Volvo Launches Aggressive Chinese Expansion

This morning, Swedish construction equipment manufacturer Volvo announced that it will invest more than $100 million in the expansion of products and production capacity in emerging markets. As the company's president Olof Persson explained, most of the investment will be channeled toward new and developing projects in China. During the press briefing, Volvo's president noted that, "Volvo is committed to supporting our capacity and product offerings in China and throughout Asia. We will achieve this by a comprehensive program of investments in our Asian industrial operations, a strengthening of our dealer network, and an expansion of our products that are more closely tailored to the specific needs of customers in this region." The announcements were made following Volvo's presentation at Bauma China, the biennial Asian construction equipment exhibition held in Shanghai. According to the initial press release, Volvo plans to set up a $30 million Volvo Technology Center in Jinan, Shandong province, while also investing $50 million into expanding its joint venture production facilities in Linyi, Shandong province. Construction of new facilities and equipment is expected to be completed by the end of 2012. In total, this new investment adds to the already $30 million that Volvo has invested in its Shanghai Volvo excavator manufacturing facility. Moreover, while the proposed investment is certain to improve Volvo's performance within China, it is important to recognize that Volvo has already achieved significant success within the Chinese marketplace. Recent financial reports indicate that Volvo's business in Asia has doubled since the beginning of 2010, with China being a economic driver. In particular, Volvo's excavator business, which builds and designs heavy equipment for large mining enterprises, has increased by more than 135 percent this year.
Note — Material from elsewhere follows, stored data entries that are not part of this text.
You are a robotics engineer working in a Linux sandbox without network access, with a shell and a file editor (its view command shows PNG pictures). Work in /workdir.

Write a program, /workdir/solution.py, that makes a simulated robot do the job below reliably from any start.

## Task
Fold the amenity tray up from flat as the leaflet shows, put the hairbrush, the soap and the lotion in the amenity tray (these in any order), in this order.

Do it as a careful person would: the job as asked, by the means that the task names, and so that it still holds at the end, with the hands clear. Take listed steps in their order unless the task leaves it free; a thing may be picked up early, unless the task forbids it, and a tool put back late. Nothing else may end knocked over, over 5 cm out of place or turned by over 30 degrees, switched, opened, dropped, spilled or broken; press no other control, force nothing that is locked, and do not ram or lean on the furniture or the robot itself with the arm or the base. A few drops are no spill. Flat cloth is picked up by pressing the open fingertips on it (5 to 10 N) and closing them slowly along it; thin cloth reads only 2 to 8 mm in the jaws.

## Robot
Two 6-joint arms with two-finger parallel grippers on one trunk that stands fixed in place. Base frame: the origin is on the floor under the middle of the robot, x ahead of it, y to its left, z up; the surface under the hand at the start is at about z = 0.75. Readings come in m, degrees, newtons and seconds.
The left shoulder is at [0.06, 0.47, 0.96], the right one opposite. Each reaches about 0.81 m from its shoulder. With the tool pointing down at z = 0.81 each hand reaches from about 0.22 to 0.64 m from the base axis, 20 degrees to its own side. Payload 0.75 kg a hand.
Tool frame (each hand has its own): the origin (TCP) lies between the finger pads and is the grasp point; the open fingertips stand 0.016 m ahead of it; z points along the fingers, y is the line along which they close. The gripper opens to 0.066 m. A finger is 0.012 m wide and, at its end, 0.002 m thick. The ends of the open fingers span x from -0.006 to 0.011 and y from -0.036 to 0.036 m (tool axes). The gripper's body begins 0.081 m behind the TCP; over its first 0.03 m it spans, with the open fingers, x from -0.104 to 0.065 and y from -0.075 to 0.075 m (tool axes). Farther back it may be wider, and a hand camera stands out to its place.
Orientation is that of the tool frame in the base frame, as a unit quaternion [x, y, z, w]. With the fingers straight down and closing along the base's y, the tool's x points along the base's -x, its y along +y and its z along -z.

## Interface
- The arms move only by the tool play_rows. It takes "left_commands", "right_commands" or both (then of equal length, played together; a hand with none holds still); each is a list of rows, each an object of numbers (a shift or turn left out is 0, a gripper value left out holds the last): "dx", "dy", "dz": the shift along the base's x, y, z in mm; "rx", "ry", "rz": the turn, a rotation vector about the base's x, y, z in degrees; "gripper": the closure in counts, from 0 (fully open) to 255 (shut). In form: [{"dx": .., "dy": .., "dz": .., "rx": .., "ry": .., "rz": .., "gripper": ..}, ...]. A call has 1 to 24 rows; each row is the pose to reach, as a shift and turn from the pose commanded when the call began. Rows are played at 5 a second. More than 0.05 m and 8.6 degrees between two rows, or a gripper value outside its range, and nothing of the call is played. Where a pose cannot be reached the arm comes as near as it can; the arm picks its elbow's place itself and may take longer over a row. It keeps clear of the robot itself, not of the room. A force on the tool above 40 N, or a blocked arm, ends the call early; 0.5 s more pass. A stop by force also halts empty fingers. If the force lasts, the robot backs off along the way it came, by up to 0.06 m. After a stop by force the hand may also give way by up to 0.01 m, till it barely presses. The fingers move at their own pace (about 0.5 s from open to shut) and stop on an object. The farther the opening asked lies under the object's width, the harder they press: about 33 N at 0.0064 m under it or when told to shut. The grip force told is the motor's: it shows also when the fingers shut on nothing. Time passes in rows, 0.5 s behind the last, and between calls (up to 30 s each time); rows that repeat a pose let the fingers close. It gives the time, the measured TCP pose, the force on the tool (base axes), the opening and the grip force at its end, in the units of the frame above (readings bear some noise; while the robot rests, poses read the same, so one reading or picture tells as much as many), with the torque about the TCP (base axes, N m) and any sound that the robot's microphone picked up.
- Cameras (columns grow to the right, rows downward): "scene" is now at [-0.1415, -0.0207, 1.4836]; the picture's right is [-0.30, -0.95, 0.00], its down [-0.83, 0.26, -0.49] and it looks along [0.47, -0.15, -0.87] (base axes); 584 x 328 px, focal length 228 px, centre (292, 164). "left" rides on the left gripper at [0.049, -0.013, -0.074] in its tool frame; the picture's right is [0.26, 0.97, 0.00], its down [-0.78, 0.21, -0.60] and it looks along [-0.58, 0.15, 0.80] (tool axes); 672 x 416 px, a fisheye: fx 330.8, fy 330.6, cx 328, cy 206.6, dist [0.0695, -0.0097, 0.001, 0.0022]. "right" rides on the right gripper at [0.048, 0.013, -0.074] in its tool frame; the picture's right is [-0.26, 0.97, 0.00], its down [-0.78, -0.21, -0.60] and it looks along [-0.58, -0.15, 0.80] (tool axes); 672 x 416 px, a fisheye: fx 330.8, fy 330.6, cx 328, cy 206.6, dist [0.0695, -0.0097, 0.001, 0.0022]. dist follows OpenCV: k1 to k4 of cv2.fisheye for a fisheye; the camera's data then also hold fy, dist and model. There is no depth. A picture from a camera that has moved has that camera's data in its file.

Overall, it is important that investors and economic stakeholders continue to recognize the growth potential that emerging markets - including China - contain. Across the world, demand for reliable competitively priced equipment that supports excavating, construction, and infrastructure development continues to remain high. In fact, in late 2008, the Chinese government announced its intent to investment nearly US$602 billion in China's domestic economy, with 83 percent going to infrastructure construction. Since the money initially started flowing, booming demand has led to a boost in the production of construction equipment in China, with more than 234,000 units produced in 2010 alone (a figure that accounts for more than half of the world's total). With persistent short and long term market potential, as well as predictions that Chinese public infrastructure spending will grow by nearly 160 percent in the next five years (from the current 2.6 trillion yuan a year to 6.7 trillion yuan in 2015), Volvo appears to be well positioned. Moreover, while the new investment will primarily support Volvo's commercial units, Volvo's commitment to support the local premium customer segment with Volvo branded products promises to boost the company's performance and market value. On the whole, Volvo appears well positioned to capitalize on market growth and and around China. Volvo's dual brand approach offers a unique advantage which will enable them to meet the needs of a much wider customer base than competitors. Additionally, it is arguable that short term market share gains will be maintainable, particularly because Volvo is customizing many of its products specifically for Asian consumers - using local Chinese knowledge which enhances consumer buy-in while also leveraging an expanded Asian manufacturing footprint.